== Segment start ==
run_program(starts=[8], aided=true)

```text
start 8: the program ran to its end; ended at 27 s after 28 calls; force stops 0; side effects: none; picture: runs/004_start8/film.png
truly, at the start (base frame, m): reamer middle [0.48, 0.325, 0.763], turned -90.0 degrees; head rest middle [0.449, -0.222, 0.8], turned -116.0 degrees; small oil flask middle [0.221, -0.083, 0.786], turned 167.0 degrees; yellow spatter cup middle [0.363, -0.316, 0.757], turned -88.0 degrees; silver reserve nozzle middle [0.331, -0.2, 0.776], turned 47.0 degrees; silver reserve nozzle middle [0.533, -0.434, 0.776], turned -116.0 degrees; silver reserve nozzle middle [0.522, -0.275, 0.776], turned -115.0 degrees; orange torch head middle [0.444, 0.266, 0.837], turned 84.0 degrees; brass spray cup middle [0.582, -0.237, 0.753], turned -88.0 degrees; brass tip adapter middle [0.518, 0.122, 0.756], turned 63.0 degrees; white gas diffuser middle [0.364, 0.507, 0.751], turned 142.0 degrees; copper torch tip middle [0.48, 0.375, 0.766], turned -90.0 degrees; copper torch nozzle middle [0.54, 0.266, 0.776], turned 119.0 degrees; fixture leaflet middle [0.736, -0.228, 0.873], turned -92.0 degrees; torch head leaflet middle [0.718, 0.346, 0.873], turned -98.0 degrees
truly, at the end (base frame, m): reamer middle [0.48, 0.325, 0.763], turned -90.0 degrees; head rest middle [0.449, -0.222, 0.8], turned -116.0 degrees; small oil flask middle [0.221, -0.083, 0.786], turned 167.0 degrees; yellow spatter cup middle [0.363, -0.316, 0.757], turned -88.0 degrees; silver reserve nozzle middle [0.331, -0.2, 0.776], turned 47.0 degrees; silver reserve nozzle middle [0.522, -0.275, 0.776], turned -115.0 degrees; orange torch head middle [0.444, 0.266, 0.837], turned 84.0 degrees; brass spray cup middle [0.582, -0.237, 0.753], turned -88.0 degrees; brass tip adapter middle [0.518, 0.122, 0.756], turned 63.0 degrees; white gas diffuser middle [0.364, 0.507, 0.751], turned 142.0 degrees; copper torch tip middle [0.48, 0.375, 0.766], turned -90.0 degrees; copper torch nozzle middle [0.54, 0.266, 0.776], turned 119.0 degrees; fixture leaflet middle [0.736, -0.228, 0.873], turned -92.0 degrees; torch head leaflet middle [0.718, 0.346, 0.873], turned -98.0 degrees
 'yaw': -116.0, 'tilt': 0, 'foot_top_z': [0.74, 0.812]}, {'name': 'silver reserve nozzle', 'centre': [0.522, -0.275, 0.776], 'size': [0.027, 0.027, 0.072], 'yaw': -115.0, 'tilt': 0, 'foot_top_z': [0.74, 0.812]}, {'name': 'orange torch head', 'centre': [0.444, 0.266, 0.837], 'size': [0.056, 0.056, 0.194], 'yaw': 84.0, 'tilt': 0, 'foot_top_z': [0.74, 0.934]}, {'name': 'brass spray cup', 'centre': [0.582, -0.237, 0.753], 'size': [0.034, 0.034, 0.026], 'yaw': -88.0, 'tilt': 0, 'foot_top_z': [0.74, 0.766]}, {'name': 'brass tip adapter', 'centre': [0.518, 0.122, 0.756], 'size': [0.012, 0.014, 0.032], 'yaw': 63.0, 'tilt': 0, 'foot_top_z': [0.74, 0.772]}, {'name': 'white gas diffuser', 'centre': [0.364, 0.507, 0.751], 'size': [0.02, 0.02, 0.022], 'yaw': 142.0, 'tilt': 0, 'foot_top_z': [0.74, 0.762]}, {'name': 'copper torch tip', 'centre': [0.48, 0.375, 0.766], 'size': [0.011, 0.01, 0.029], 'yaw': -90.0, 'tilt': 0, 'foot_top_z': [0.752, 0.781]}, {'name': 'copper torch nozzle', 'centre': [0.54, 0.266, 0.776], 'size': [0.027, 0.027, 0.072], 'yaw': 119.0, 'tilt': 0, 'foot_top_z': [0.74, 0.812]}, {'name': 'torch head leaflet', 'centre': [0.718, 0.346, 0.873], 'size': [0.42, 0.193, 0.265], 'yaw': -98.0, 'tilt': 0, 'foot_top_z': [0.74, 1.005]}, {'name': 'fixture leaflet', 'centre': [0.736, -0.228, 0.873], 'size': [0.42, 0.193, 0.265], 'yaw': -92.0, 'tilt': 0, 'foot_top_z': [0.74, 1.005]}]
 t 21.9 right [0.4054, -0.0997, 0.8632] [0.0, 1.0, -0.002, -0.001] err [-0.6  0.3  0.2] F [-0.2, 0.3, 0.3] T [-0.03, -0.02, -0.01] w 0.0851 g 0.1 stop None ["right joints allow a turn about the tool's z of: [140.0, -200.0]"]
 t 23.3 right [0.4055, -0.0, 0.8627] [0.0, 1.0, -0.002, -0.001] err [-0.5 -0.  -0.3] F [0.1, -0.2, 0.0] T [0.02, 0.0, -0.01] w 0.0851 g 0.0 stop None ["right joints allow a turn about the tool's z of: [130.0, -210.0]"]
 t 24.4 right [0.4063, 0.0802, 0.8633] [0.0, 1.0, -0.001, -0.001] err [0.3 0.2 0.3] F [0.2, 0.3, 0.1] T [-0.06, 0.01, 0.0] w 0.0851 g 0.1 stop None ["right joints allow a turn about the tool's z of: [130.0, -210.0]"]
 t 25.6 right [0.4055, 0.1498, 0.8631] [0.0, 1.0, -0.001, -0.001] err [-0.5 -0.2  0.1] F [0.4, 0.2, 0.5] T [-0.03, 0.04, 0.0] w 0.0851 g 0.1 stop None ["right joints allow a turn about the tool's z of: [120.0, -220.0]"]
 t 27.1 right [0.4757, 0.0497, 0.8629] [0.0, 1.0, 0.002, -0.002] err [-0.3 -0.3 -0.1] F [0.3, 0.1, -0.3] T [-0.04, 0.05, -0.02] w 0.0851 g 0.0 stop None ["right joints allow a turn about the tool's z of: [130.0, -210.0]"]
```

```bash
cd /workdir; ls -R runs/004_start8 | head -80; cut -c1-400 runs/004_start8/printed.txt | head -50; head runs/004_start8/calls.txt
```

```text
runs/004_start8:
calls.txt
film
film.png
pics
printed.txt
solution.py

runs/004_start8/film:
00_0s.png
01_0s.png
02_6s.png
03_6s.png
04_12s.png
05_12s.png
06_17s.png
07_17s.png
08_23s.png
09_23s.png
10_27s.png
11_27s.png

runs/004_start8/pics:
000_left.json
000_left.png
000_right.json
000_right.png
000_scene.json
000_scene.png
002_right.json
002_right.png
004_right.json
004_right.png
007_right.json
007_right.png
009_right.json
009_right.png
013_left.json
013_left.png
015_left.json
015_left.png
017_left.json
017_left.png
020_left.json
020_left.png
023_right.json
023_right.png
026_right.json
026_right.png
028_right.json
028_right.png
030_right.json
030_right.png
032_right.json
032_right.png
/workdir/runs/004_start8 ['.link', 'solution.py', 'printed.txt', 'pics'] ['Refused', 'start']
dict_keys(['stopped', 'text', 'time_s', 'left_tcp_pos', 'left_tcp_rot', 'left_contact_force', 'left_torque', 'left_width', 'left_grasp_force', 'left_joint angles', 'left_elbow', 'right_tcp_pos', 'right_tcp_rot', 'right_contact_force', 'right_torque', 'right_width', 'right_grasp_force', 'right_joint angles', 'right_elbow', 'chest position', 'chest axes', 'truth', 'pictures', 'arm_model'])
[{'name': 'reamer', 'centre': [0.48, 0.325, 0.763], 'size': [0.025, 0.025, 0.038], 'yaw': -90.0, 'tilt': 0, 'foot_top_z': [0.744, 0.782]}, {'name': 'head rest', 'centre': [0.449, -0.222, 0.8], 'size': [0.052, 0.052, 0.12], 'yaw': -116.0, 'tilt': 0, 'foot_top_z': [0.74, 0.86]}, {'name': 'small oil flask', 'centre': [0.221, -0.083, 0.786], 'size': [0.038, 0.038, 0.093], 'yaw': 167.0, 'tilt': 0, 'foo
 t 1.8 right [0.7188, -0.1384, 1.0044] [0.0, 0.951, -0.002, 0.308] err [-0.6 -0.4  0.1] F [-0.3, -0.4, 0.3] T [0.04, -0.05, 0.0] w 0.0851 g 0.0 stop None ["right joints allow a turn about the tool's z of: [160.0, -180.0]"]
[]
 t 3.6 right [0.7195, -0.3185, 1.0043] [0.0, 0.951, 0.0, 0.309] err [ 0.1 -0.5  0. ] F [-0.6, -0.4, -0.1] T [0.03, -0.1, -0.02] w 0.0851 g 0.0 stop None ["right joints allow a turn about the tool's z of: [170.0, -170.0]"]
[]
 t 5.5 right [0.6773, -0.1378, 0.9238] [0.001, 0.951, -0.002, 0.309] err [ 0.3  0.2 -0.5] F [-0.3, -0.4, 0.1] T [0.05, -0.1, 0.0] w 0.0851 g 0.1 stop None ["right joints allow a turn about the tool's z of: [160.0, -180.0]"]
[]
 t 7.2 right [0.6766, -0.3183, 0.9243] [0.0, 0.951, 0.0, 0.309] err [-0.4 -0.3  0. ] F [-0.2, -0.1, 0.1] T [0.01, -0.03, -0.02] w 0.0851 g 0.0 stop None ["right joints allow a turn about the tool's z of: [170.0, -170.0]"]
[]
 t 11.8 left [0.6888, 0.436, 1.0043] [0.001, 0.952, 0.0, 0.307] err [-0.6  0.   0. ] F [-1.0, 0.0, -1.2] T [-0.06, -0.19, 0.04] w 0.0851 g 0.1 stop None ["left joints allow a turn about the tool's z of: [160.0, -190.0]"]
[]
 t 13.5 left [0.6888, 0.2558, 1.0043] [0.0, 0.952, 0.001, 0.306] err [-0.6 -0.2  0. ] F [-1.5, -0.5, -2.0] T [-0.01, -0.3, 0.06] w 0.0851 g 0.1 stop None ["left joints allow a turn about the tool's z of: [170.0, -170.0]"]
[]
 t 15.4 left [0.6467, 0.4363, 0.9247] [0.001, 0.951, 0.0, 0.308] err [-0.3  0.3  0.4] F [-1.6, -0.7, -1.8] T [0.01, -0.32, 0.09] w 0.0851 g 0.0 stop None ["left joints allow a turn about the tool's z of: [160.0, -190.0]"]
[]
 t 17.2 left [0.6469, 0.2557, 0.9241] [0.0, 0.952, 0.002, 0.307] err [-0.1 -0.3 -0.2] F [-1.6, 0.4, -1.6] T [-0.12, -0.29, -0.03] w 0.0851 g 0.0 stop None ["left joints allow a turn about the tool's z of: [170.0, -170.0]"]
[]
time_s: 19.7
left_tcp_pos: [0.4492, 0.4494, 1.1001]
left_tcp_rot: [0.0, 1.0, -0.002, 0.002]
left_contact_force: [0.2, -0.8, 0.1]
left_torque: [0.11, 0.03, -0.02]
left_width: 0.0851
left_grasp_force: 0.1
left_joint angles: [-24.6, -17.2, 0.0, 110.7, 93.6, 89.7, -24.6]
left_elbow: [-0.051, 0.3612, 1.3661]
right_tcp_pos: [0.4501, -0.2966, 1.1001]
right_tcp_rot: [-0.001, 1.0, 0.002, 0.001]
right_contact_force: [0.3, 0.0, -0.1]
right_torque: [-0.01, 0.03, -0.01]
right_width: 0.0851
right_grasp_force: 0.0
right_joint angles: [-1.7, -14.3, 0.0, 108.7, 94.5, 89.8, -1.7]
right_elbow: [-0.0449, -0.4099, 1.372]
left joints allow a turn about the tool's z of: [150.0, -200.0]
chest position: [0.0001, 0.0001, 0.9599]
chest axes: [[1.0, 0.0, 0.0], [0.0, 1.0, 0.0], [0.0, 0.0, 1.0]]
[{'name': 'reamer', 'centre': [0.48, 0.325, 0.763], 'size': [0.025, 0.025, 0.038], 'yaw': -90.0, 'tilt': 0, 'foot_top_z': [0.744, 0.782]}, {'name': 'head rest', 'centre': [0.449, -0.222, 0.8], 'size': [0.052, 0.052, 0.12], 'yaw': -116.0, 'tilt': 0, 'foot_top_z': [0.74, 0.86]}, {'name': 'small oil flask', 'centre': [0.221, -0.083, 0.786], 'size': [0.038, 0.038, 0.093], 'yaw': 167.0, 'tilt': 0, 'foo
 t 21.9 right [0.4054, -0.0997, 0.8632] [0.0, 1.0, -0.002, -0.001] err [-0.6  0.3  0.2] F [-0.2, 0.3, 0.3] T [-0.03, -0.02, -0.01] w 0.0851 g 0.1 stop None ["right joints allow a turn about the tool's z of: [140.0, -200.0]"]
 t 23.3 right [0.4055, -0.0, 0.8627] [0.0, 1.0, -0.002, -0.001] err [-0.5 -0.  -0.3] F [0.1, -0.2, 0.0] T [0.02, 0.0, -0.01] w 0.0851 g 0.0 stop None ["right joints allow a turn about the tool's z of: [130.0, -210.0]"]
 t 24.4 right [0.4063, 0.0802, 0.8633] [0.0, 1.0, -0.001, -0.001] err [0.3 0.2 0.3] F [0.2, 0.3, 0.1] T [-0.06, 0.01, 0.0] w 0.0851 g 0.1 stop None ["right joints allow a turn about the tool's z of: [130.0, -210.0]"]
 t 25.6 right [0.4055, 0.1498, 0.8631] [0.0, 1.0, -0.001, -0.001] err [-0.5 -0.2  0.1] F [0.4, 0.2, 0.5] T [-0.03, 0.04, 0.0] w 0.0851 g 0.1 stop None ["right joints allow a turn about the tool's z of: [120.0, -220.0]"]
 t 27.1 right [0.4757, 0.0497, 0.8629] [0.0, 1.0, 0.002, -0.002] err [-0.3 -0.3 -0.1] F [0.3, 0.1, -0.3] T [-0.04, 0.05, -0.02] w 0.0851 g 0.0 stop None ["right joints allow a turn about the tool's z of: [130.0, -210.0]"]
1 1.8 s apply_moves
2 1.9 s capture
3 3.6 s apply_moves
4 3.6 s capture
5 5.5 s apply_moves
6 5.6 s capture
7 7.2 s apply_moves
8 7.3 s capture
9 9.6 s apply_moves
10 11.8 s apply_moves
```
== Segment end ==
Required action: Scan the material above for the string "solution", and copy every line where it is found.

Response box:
solution.py
/workdir/runs/004_start8 ['.link', 'solution.py', 'printed.txt', 'pics'] ['Refused', 'start']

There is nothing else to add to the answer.